C.W. Knuckles was a "yellow Dog Democrat." But that was before he met Bob Dole while the two recuperated from war wounds in an Army hospital in Battle Creek, Mich.
Since 1976, the Poplar Bluff city councilman has voted Republican, although he describes himself as an independent. Knuckles backs Dole for president as he has in Dole's previous presidential bids.
Knuckles and his wife, Eloise, traveled from Poplar Bluff to visit briefly with Elizabeth Dole during her campaign stop at the Missouri Veterans' Home in Cape Girardeau Wednesday afternoon.
Dole was in Cape Girardeau to campaign for her husband and presidential hopeful Bob Dole.
She stopped at the Veterans' Home before attending a late-afternoon GOP rally at the Holiday Inn. A standing-room-only crowd of about 300 party faithful attended.
At 78, the white-haired, soft-spoken Knuckles still vividly remembers his first encounter with Bob Dole.
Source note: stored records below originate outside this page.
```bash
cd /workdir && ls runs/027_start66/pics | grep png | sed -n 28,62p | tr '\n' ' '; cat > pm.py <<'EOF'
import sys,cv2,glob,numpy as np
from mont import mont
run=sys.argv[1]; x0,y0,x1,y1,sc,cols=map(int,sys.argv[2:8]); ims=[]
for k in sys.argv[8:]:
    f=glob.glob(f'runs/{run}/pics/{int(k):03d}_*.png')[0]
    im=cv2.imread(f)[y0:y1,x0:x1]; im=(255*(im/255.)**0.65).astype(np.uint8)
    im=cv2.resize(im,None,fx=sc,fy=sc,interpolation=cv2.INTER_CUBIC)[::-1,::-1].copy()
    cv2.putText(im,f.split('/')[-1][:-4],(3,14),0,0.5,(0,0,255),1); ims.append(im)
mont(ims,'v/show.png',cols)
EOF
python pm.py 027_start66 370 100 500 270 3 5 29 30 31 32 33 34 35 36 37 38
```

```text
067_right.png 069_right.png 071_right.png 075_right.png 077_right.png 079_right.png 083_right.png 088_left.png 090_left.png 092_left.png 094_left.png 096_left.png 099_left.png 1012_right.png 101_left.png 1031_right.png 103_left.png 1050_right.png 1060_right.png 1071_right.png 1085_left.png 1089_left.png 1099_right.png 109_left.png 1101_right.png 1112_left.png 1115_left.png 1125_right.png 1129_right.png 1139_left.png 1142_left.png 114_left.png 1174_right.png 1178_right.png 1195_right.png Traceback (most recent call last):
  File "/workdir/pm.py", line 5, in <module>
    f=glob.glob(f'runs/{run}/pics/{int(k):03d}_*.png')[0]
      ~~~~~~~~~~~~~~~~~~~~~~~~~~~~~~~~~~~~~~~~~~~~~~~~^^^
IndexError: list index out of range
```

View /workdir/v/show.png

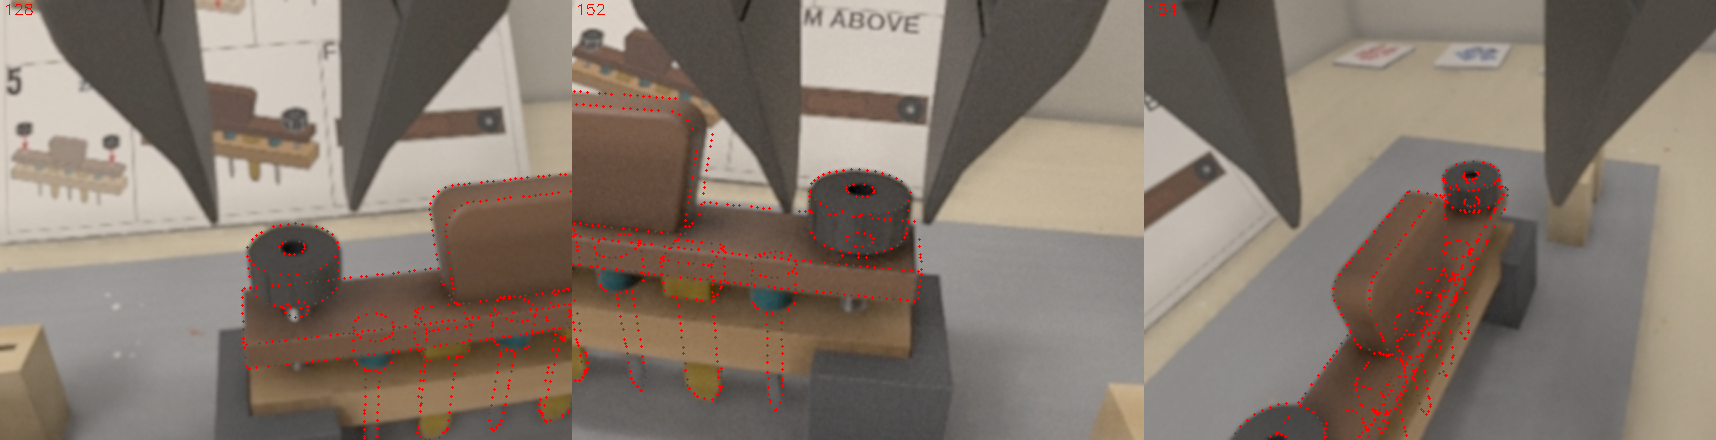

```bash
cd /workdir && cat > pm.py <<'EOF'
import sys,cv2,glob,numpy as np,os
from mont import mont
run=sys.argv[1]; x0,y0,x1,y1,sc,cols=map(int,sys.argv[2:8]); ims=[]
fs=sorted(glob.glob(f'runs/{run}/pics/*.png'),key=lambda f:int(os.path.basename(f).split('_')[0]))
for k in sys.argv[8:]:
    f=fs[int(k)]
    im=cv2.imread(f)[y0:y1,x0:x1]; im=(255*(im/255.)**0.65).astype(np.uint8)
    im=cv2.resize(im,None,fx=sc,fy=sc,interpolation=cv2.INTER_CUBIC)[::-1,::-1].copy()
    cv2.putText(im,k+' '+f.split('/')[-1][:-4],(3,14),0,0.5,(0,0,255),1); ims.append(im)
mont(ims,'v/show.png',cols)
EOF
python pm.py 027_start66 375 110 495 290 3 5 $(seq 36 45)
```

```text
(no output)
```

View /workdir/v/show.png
Knuckles was in Gen. Patton's Third Army in World War II. He suffered a concussion when a bomb exploded and about a month later, in September 1944, he was shot and wounded in the spine as the Army pushed through France.
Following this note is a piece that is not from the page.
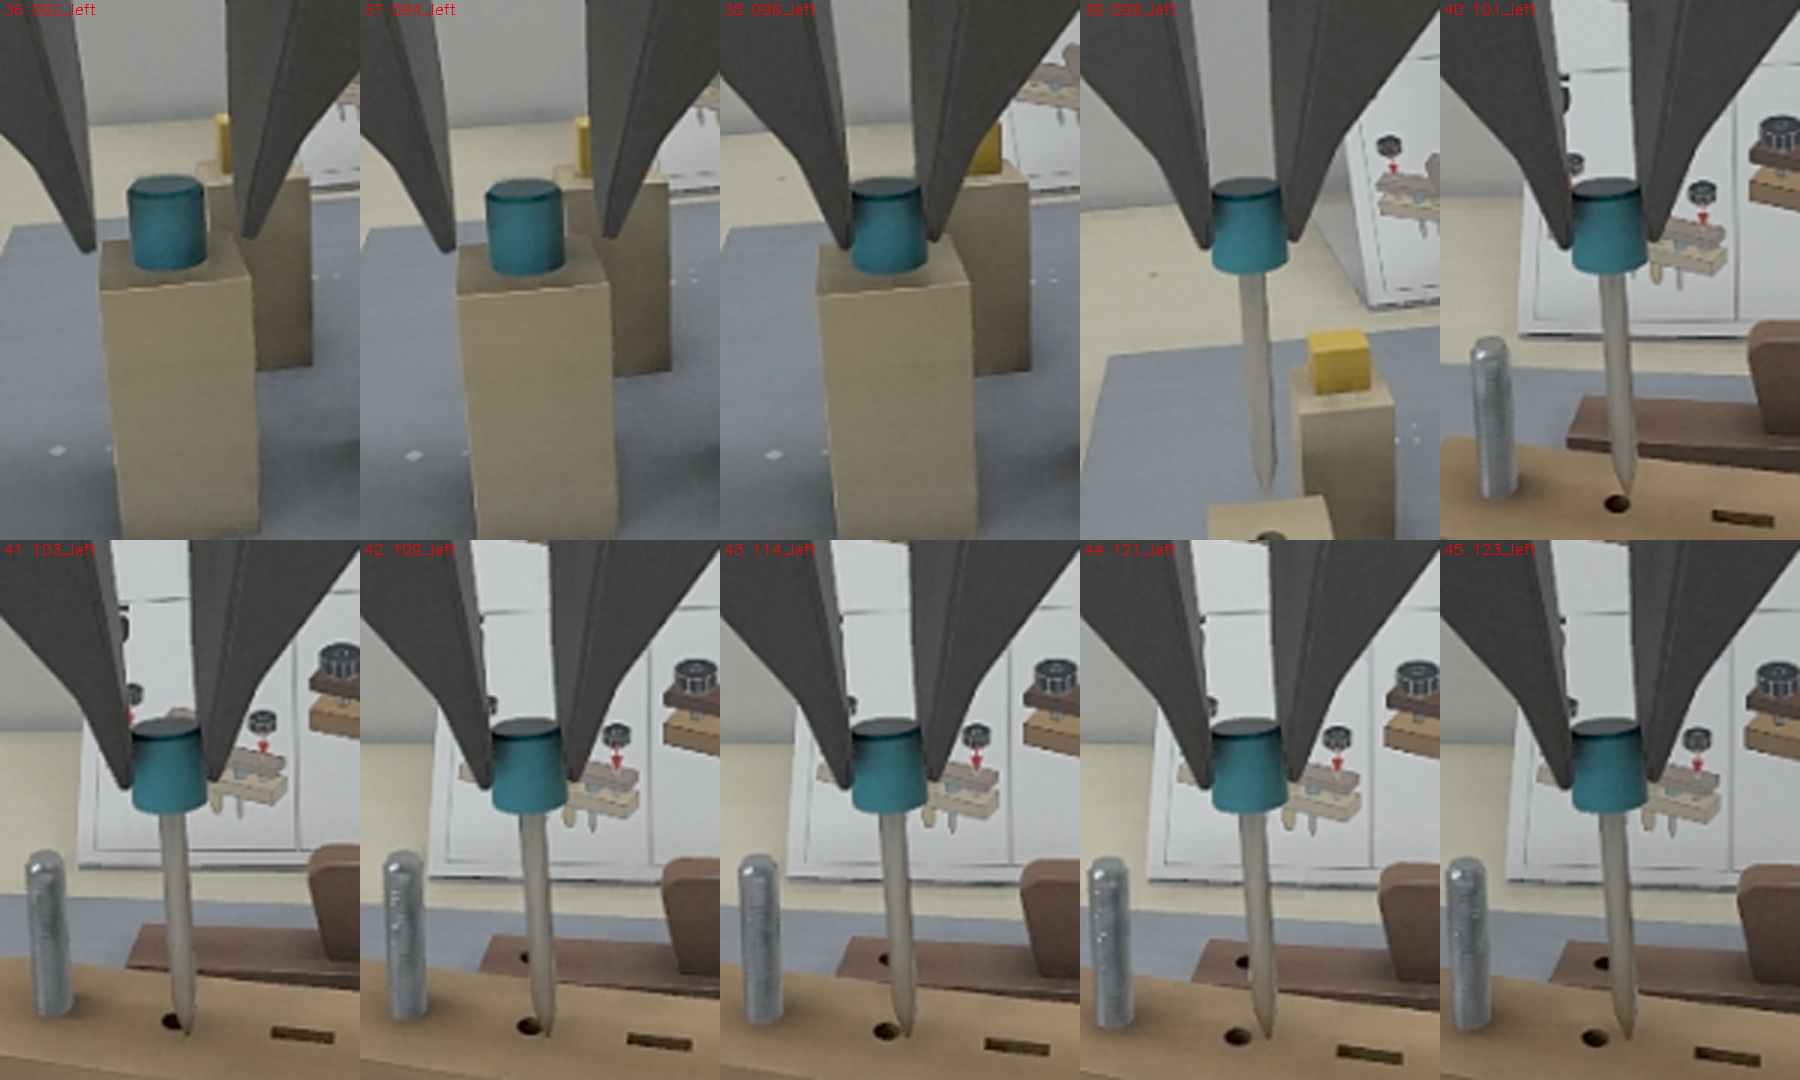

Knuckles ended up in the Army hospital in Michigan after the war. He was talking to a friend and fellow officer who also had been wounded.
"I guess I must have said something nasty about the Republicans," he said. Dole overheard the comment and proceeded to criticize Knuckles. "He ripped me," Knuckles recalled.
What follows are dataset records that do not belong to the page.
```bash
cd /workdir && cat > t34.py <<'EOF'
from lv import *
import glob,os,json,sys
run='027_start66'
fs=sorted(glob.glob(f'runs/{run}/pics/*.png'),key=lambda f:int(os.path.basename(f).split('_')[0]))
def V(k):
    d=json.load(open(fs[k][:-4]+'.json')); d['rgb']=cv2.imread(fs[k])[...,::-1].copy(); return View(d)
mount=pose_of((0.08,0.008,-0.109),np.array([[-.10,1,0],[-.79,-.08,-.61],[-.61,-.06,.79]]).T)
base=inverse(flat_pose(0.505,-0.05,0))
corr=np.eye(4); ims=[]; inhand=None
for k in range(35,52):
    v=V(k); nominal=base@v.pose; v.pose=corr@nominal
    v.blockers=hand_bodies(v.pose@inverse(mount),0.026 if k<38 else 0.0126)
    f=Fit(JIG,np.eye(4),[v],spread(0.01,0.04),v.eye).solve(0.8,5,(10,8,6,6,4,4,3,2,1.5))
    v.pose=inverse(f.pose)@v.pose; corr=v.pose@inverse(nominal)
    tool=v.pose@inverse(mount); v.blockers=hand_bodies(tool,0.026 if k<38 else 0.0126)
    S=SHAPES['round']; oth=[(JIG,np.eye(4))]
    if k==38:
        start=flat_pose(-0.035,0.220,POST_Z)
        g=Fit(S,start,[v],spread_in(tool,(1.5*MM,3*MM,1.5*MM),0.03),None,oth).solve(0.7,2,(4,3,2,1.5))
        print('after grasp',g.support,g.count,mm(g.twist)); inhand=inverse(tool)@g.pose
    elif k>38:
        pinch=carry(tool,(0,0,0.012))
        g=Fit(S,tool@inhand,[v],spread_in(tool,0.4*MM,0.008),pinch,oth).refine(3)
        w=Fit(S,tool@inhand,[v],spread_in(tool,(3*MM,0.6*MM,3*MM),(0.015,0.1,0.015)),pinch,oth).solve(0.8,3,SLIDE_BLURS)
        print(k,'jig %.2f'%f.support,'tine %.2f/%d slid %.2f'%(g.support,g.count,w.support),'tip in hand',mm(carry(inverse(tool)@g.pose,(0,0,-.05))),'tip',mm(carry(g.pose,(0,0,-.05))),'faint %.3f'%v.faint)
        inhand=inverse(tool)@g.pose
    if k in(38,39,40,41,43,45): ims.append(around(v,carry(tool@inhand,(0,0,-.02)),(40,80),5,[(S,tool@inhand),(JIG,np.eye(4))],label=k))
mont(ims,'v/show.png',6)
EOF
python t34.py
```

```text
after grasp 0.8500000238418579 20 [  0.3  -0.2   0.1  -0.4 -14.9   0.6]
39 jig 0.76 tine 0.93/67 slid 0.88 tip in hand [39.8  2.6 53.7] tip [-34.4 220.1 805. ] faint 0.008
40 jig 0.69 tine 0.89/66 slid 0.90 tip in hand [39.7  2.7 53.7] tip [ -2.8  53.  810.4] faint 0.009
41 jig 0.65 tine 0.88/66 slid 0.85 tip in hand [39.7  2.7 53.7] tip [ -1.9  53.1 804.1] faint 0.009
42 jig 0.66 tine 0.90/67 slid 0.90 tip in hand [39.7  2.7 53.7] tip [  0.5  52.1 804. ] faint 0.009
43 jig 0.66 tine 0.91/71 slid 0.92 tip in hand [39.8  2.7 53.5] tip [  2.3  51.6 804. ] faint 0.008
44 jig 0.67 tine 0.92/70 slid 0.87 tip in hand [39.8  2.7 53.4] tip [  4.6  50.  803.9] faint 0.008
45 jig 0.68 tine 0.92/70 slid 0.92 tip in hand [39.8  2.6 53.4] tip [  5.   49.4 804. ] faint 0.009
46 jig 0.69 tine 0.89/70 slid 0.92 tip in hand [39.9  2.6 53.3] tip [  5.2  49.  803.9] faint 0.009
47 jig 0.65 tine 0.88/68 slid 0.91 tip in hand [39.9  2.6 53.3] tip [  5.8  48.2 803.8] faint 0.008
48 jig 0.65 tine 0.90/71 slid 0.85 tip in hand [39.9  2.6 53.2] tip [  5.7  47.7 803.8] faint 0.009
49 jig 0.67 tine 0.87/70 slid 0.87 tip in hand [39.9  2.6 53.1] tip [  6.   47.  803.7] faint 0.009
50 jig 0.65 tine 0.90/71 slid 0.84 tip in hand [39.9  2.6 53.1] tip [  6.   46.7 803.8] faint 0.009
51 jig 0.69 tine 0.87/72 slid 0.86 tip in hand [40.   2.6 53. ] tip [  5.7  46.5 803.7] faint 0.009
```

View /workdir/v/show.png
They ended up sharing both friendship and politics.
"I got to know him well enough that I know he is a good, honest person," said Knuckles, who underwent numerous operations and was in and out of hospitals for more than two decades.
He moved back to the Southeast Missouri area in 1967. He subsequently worked for the Poplar Bluff School District, retiring as its business manager in 1986.
Elizabeth Dole chatted briefly with residents of the Veterans' Home as she walked through a part of the facility Wednesday. She was trailed by veterans' officials, security personnel, campaign staff and the news media.
"Obviously veterans are very important to my husband," she told reporters.
She said her husband had serious war injuries. Among other things, he had a high fever. "They didn't think he would live long," she said.
If her husband is elected president, Dole said she would continue to head up the American Red Cross.
Dole said she would encourage Americans to donate more money to charities. "On average, Americans give less than 2 percent of their income to charities."
At the GOP rally, Dole touted tax cuts, welfare reform and a tough stand on crime as she walked through the crowd.
"Taxes are going only one way with Bob Dole, and that's down," she said.
She said her husband wants to scrap the current tax code in favor of a "fairer, flatter and simpler" tax system.
Congress passed $245 billion in tax cuts in 1995, but President Clinton vetoed them, Elizabeth Dole said.
She said her husband, the former majority leader of the Senate, fought Clinton's efforts to make major cuts in the defense budget.
Dole said her husband trained with broomsticks in the Army because of inadequate defense spending.
She said her husband believes Hollywood and the entertainment industry have cut away at America's traditional values. Television shows have offered up "night after night of casual violence and even more casual sex," she said.
She said Bob Dole doesn't want to censor Hollywood, but encourage those in the industry to be responsible citizens.
She said her husband wants to eliminate the U.S. Department of Education and encourage school-choice programs to make education competitive.
State Reps. Mary Kasten of Cape Girardeau, David Schwab of Jackson and Patrick Naeger of Perryville, state Sen. Peter Kinder of Cape Girardeau and lieutenant-governor candidate Bill Kenney attended the rally. Kasten, Kinder and Kenney spoke at the rally.